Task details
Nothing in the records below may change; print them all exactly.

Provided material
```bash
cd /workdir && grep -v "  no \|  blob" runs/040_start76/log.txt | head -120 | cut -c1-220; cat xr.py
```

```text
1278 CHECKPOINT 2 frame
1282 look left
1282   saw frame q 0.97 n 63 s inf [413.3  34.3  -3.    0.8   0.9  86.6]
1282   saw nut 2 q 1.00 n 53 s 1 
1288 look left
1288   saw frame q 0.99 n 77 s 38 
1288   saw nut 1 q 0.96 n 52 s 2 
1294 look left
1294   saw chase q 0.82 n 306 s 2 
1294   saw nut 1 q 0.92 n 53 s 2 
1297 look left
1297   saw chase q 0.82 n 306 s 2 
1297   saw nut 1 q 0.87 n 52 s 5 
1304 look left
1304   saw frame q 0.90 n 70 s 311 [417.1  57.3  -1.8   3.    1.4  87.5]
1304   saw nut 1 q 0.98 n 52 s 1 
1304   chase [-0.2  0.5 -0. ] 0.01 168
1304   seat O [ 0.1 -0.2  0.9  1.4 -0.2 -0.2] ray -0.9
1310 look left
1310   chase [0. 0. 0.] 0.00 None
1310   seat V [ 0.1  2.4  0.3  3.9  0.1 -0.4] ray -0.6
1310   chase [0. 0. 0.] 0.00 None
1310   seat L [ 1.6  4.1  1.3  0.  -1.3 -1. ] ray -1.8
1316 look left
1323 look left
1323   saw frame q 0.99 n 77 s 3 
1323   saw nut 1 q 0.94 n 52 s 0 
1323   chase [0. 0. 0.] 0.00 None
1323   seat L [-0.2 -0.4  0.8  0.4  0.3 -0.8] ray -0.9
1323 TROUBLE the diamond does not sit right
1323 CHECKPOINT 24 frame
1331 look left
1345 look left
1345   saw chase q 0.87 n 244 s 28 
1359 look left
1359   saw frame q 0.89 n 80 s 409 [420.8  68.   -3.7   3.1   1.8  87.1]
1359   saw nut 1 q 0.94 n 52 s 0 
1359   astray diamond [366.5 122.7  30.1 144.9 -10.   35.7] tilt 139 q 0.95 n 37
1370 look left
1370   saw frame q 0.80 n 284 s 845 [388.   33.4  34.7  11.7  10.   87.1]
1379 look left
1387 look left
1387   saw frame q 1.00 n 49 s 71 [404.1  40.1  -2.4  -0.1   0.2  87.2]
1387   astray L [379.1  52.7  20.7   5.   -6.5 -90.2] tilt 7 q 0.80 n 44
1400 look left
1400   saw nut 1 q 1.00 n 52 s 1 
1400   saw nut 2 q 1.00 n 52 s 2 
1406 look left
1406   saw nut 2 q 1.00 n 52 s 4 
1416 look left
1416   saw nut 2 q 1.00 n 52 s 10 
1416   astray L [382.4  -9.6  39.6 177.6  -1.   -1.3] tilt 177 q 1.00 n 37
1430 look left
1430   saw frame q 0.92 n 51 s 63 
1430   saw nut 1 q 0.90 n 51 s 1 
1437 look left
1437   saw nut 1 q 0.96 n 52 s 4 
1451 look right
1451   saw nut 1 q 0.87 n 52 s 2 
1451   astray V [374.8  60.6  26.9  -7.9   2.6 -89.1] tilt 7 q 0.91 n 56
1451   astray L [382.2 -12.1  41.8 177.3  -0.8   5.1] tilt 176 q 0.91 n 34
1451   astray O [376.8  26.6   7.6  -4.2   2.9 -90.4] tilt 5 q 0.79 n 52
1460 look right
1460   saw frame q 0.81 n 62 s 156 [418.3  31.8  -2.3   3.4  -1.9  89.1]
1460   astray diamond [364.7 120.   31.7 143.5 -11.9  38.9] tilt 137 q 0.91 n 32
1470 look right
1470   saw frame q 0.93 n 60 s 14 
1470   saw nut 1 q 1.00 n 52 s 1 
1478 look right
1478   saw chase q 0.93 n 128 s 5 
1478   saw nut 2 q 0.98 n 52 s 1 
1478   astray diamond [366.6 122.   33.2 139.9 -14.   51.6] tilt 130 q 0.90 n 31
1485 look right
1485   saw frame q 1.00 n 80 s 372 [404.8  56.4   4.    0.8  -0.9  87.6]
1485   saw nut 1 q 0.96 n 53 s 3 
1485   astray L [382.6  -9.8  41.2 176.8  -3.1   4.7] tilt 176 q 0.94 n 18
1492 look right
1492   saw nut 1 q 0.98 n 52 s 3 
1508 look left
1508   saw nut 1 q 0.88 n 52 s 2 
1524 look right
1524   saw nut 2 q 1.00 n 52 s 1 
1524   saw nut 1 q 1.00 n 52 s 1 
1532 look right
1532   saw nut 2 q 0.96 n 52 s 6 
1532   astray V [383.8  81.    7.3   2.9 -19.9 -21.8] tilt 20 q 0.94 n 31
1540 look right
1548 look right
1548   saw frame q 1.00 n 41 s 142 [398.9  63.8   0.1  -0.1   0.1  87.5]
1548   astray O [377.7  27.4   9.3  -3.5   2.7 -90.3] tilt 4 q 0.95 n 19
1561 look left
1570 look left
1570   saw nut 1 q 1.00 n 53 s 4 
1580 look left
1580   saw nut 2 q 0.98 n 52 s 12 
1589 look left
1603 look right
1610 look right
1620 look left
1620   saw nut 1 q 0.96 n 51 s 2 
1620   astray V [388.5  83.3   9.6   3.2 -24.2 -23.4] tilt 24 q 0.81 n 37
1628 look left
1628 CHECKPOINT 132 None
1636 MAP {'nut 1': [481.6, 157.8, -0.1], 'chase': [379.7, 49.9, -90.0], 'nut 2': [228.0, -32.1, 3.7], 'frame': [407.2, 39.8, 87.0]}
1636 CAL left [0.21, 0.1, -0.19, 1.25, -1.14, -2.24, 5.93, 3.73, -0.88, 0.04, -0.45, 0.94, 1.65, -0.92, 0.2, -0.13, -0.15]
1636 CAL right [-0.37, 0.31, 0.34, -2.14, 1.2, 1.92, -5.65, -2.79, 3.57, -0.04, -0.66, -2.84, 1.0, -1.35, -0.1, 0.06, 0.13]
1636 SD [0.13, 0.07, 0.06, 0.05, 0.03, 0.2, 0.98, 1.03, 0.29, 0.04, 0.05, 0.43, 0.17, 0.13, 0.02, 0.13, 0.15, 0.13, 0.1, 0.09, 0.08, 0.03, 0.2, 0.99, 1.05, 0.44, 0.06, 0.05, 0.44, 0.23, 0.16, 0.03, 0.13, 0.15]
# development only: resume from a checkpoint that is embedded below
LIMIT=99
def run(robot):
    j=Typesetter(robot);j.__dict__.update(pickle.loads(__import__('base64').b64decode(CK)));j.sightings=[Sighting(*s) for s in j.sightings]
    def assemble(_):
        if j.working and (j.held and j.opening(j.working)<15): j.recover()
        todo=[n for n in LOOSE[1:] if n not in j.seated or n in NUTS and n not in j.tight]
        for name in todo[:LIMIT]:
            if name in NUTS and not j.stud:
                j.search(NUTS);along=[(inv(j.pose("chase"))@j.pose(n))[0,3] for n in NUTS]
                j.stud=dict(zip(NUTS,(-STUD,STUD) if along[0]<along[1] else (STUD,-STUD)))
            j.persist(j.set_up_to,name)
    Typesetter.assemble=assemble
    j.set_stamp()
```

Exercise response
```bash
cd /workdir && grep -v "  no \|  blob" runs/040_start76/log.txt | head -120 | cut -c1-220; cat xr.py
```

```text
1278 CHECKPOINT 2 frame
1282 look left
1282   saw frame q 0.97 n 63 s inf [413.3  34.3  -3.    0.8   0.9  86.6]
1282   saw nut 2 q 1.00 n 53 s 1 
1288 look left
1288   saw frame q 0.99 n 77 s 38 
1288   saw nut 1 q 0.96 n 52 s 2 
1294 look left
1294   saw chase q 0.82 n 306 s 2 
1294   saw nut 1 q 0.92 n 53 s 2 
1297 look left
1297   saw chase q 0.82 n 306 s 2 
1297   saw nut 1 q 0.87 n 52 s 5 
1304 look left
1304   saw frame q 0.90 n 70 s 311 [417.1  57.3  -1.8   3.    1.4  87.5]
1304   saw nut 1 q 0.98 n 52 s 1 
1304   chase [-0.2  0.5 -0. ] 0.01 168
1304   seat O [ 0.1 -0.2  0.9  1.4 -0.2 -0.2] ray -0.9
1310 look left
1310   chase [0. 0. 0.] 0.00 None
1310   seat V [ 0.1  2.4  0.3  3.9  0.1 -0.4] ray -0.6
1310   chase [0. 0. 0.] 0.00 None
1310   seat L [ 1.6  4.1  1.3  0.  -1.3 -1. ] ray -1.8
1316 look left
1323 look left
1323   saw frame q 0.99 n 77 s 3 
1323   saw nut 1 q 0.94 n 52 s 0 
1323   chase [0. 0. 0.] 0.00 None
1323   seat L [-0.2 -0.4  0.8  0.4  0.3 -0.8] ray -0.9
1323 TROUBLE the diamond does not sit right
1323 CHECKPOINT 24 frame
1331 look left
1345 look left
1345   saw chase q 0.87 n 244 s 28 
1359 look left
1359   saw frame q 0.89 n 80 s 409 [420.8  68.   -3.7   3.1   1.8  87.1]
1359   saw nut 1 q 0.94 n 52 s 0 
1359   astray diamond [366.5 122.7  30.1 144.9 -10.   35.7] tilt 139 q 0.95 n 37
1370 look left
1370   saw frame q 0.80 n 284 s 845 [388.   33.4  34.7  11.7  10.   87.1]
1379 look left
1387 look left
1387   saw frame q 1.00 n 49 s 71 [404.1  40.1  -2.4  -0.1   0.2  87.2]
1387   astray L [379.1  52.7  20.7   5.   -6.5 -90.2] tilt 7 q 0.80 n 44
1400 look left
1400   saw nut 1 q 1.00 n 52 s 1 
1400   saw nut 2 q 1.00 n 52 s 2 
1406 look left
1406   saw nut 2 q 1.00 n 52 s 4 
1416 look left
1416   saw nut 2 q 1.00 n 52 s 10 
1416   astray L [382.4  -9.6  39.6 177.6  -1.   -1.3] tilt 177 q 1.00 n 37
1430 look left
1430   saw frame q 0.92 n 51 s 63 
1430   saw nut 1 q 0.90 n 51 s 1 
1437 look left
1437   saw nut 1 q 0.96 n 52 s 4 
1451 look right
1451   saw nut 1 q 0.87 n 52 s 2 
1451   astray V [374.8  60.6  26.9  -7.9   2.6 -89.1] tilt 7 q 0.91 n 56
1451   astray L [382.2 -12.1  41.8 177.3  -0.8   5.1] tilt 176 q 0.91 n 34
1451   astray O [376.8  26.6   7.6  -4.2   2.9 -90.4] tilt 5 q 0.79 n 52
1460 look right
1460   saw frame q 0.81 n 62 s 156 [418.3  31.8  -2.3   3.4  -1.9  89.1]
1460   astray diamond [364.7 120.   31.7 143.5 -11.9  38.9] tilt 137 q 0.91 n 32
1470 look right
1470   saw frame q 0.93 n 60 s 14 
1470   saw nut 1 q 1.00 n 52 s 1 
1478 look right
1478   saw chase q 0.93 n 128 s 5 
1478   saw nut 2 q 0.98 n 52 s 1 
1478   astray diamond [366.6 122.   33.2 139.9 -14.   51.6] tilt 130 q 0.90 n 31
1485 look right
1485   saw frame q 1.00 n 80 s 372 [404.8  56.4   4.    0.8  -0.9  87.6]
1485   saw nut 1 q 0.96 n 53 s 3 
1485   astray L [382.6  -9.8  41.2 176.8  -3.1   4.7] tilt 176 q 0.94 n 18
1492 look right
1492   saw nut 1 q 0.98 n 52 s 3 
1508 look left
1508   saw nut 1 q 0.88 n 52 s 2 
1524 look right
1524   saw nut 2 q 1.00 n 52 s 1 
1524   saw nut 1 q 1.00 n 52 s 1 
1532 look right
1532   saw nut 2 q 0.96 n 52 s 6 
1532   astray V [383.8  81.    7.3   2.9 -19.9 -21.8] tilt 20 q 0.94 n 31
1540 look right
1548 look right
1548   saw frame q 1.00 n 41 s 142 [398.9  63.8   0.1  -0.1   0.1  87.5]
1548   astray O [377.7  27.4   9.3  -3.5   2.7 -90.3] tilt 4 q 0.95 n 19
1561 look left
1570 look left
1570   saw nut 1 q 1.00 n 53 s 4 
1580 look left
1580   saw nut 2 q 0.98 n 52 s 12 
1589 look left
1603 look right
1610 look right
1620 look left
1620   saw nut 1 q 0.96 n 51 s 2 
1620   astray V [388.5  83.3   9.6   3.2 -24.2 -23.4] tilt 24 q 0.81 n 37
1628 look left
1628 CHECKPOINT 132 None
1636 MAP {'nut 1': [481.6, 157.8, -0.1], 'chase': [379.7, 49.9, -90.0], 'nut 2': [228.0, -32.1, 3.7], 'frame': [407.2, 39.8, 87.0]}
1636 CAL left [0.21, 0.1, -0.19, 1.25, -1.14, -2.24, 5.93, 3.73, -0.88, 0.04, -0.45, 0.94, 1.65, -0.92, 0.2, -0.13, -0.15]
1636 CAL right [-0.37, 0.31, 0.34, -2.14, 1.2, 1.92, -5.65, -2.79, 3.57, -0.04, -0.66, -2.84, 1.0, -1.35, -0.1, 0.06, 0.13]
1636 SD [0.13, 0.07, 0.06, 0.05, 0.03, 0.2, 0.98, 1.03, 0.29, 0.04, 0.05, 0.43, 0.17, 0.13, 0.02, 0.13, 0.15, 0.13, 0.1, 0.09, 0.08, 0.03, 0.2, 0.99, 1.05, 0.44, 0.06, 0.05, 0.44, 0.23, 0.16, 0.03, 0.13, 0.15]
# development only: resume from a checkpoint that is embedded below
LIMIT=99
def run(robot):
    j=Typesetter(robot);j.__dict__.update(pickle.loads(__import__('base64').b64decode(CK)));j.sightings=[Sighting(*s) for s in j.sightings]
    def assemble(_):
        if j.working and (j.held and j.opening(j.working)<15): j.recover()
        todo=[n for n in LOOSE[1:] if n not in j.seated or n in NUTS and n not in j.tight]
        for name in todo[:LIMIT]:
            if name in NUTS and not j.stud:
                j.search(NUTS);along=[(inv(j.pose("chase"))@j.pose(n))[0,3] for n in NUTS]
                j.stud=dict(zip(NUTS,(-STUD,STUD) if along[0]<along[1] else (STUD,-STUD)))
            j.persist(j.set_up_to,name)
    Typesetter.assemble=assemble
    j.set_stamp()
```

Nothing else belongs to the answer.